Corrupt and inept government officials are to blame for rising cases of defilement in Siaya county, a non-governmental organization has said.
The director of Malaika Foundation, Dr. Steve Ouma Akoth said that research by the foundation had revealed that corrupt administration and police officers, parents and guardians were to blame for most cases of sexual assault.
Speaking at the Malaika Foundation headquarters at Kanyaudo Village in Ugenya sub county Thursday, Dr. Akoth said most perpetrators of sexual offences end up scot free to continue with their heinous acts after the security officers are compromised to either tamper with evidence, threaten the victims and their families into withdrawing the cases or force them into a compromise with suspects.
“Our research has shown that most police officers do not know what evidence should be protected and how it should be done in case of defilement or rape,” he said.
The Director called on the government to come up strongly against anybody found compromising with perpetrators of rape and defilement, adding that there should be no discussion with such people who must be made to face the law.
Speaking during the forum, several victims of rape and parents whose children had been defiled narrated a harrowing experience at the hands of the law enforcers.
Among them was a mother of a three year old mentally challenged girl who was defiled by a herd’s boy on Yenga sub location but has been waiting for justice for weeks.

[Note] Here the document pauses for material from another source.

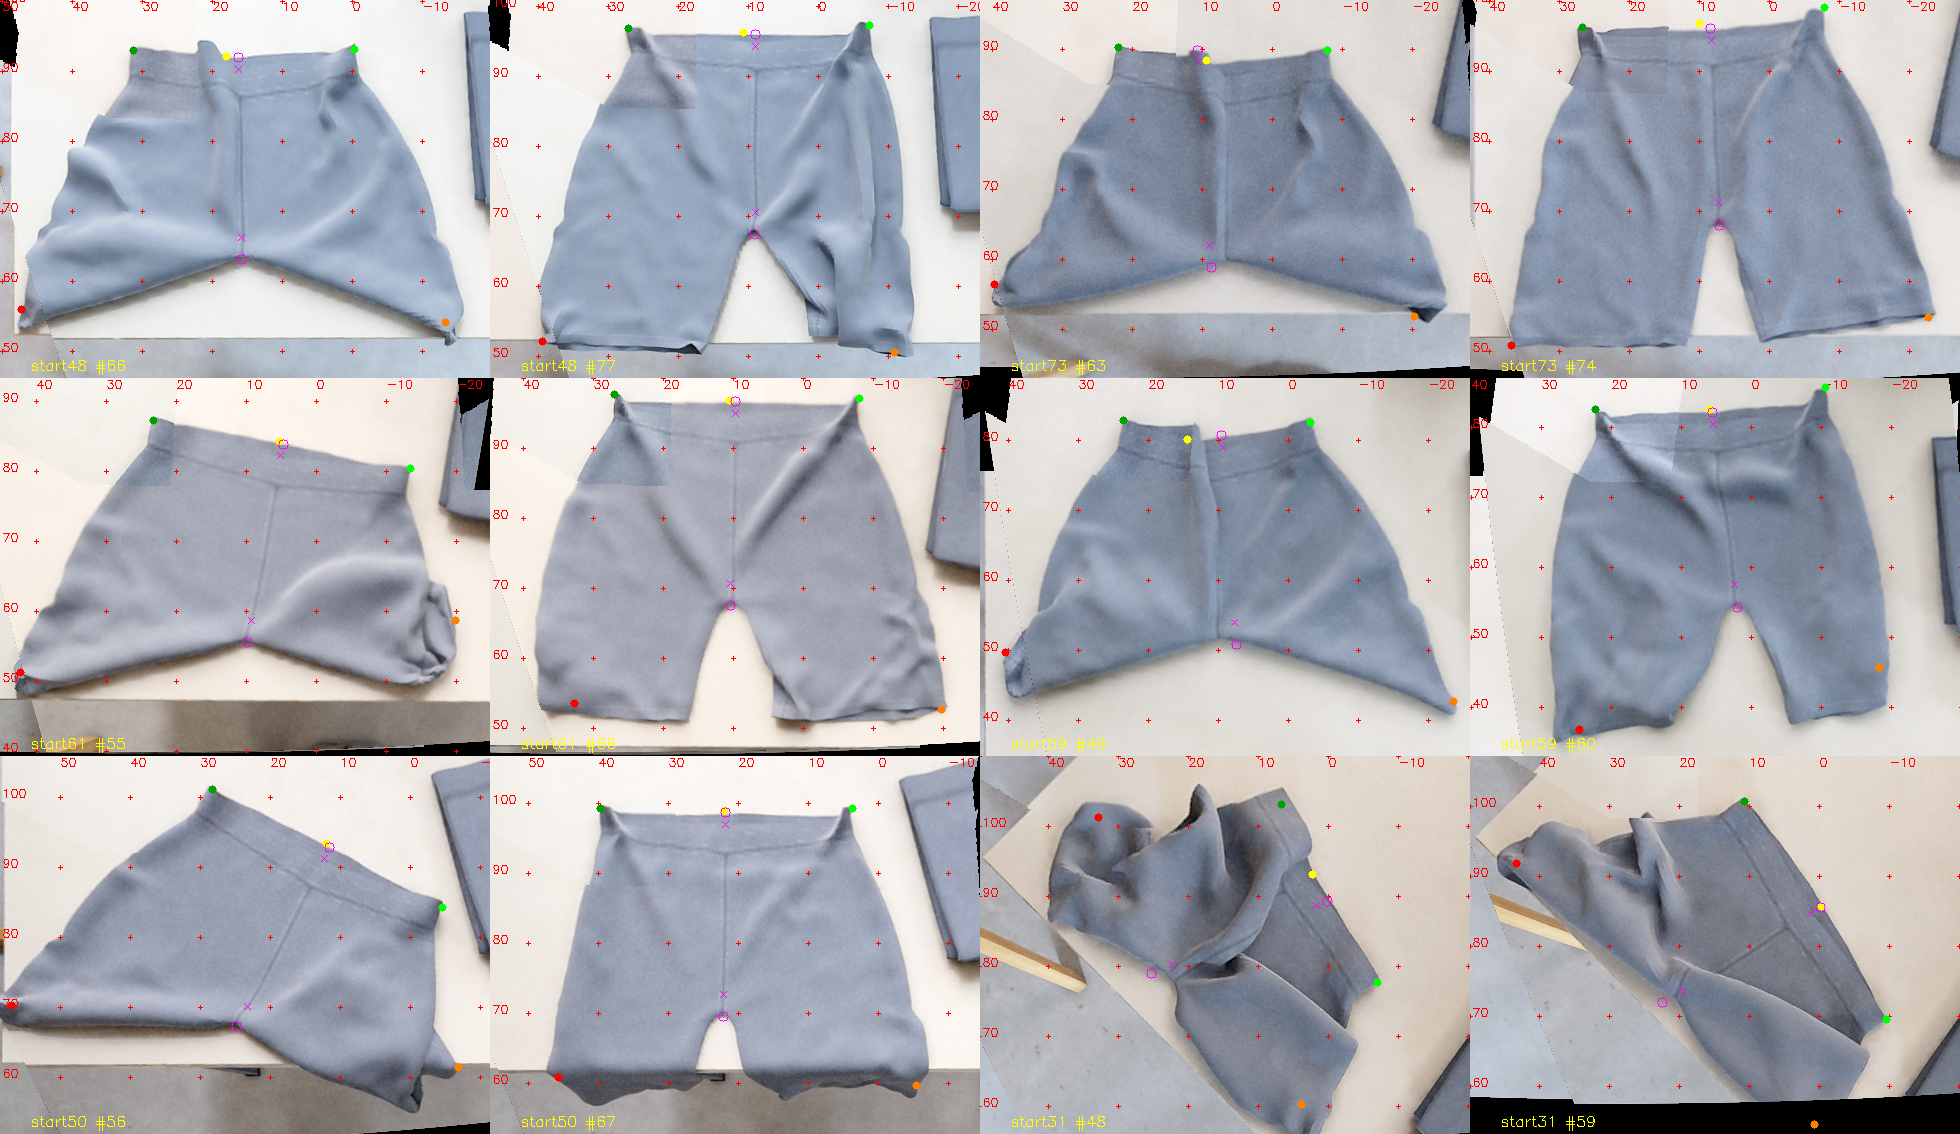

The mother tearfully narrated how she found her young girl in a sorry situation in abandoned home, minutes after she met the herd’s boy coming out of it looking suspicious.
“I had left by daughter who is also crippled in my house and went to draw water in a nearby stream only to find her missing in mysterious circumstances,” she said, adding that efforts to seek justice had met resistance as the police kept on asking for eye witnesses.
A Catholic priest, Father John Obutsa lamented that it was a pity that perpetrators of sexual offences were allowed to walk free as a result of corrupt officers taking advantage of the ignorance of the parents, guardians or victims.
Fr. Obutsa, a missionary with Comboni Missionaries based in Turkana County said it was time the society came out strongly against sexual pests and stop negotiating with them.
“As a church, we are strongly against this and we insist that the law must take its course” he said.
Both Fr. Obutsa and Dr. Akoth urged education officials and teachers to make it easy for girls who become mothers at an early age to resume their studies after giving birth.
Recently, members of the Ukwala Court Users committee expressed concern that uncontrolled urge for sex is spelling doom for youths in Siaya and unless action is taken to reverse the trend, the impact on the future of the society is doomed.
Apart from the HIV/AIDS scourge, for which Siaya county is leading with a prevalence rate of 21 per cent according to the statistics from the National Aids Control Council, another monster that is slowly decimating the population of the youth in the area is incarceration for long jail terms for committing sexual offences, the committee noted.
The CUC which met at a hotel in Sega Township was told that more than two hundred youths from the county’s six constituencies have been incarcerated at the Siaya GK prisons for defilement, an indication of the moral decay in the society.
And to make the matter worse, majority of the youths aged 35 years and below are serving long jail terms, ranging from 20 years to life time imprisonment, said a member of the committee who is also the officer in charge of Siaya GK prisons, senior superintendent Francis Opondo.
According to Opondo, the number of the youths serving jail terms for sexual offences is not going to reduce anytime soon, if statistics is anything to go by. He says that Siaya prisons receive at least one young man from the courts each week to serve a jail term for sexual offences.
“This calls for a serious debate amongst members of the society,” said the prisons boss adding that there was urgent need for the community to realise the gravity of the matter lest it loses all its young men.
According to the court users committee that includes members of the judiciary, the police, probation and children’s officers and members of the public, more young people are finding themselves in sick bays or in jails because the community had abdicated its role of guiding the youth against various ills, especially on sexual offences.
Many times, the members said, the community looks the other way as girls and women are assaulted and rarely does somebody comes forward to give evidence against suspected abusers.
Ukwala magistrate, Ms. Gladys Adhiambo narrated to the participants how she had to release a suspect who had been accused of defiling a three year old baby because of lack of evidence to pin him down. The man had defiled the minor in a school toilet.
“The evidence was not protected and the police did not take the spermatozoa for DNA analysis,” she said
Adhiambo says that women and girls in Siaya were exposed to all sorts of abuse, sexual, physical, emotional and even economic.
“Girls, women and children are no longer safe within the environments that had hitherto been considered a safe haven,” she said.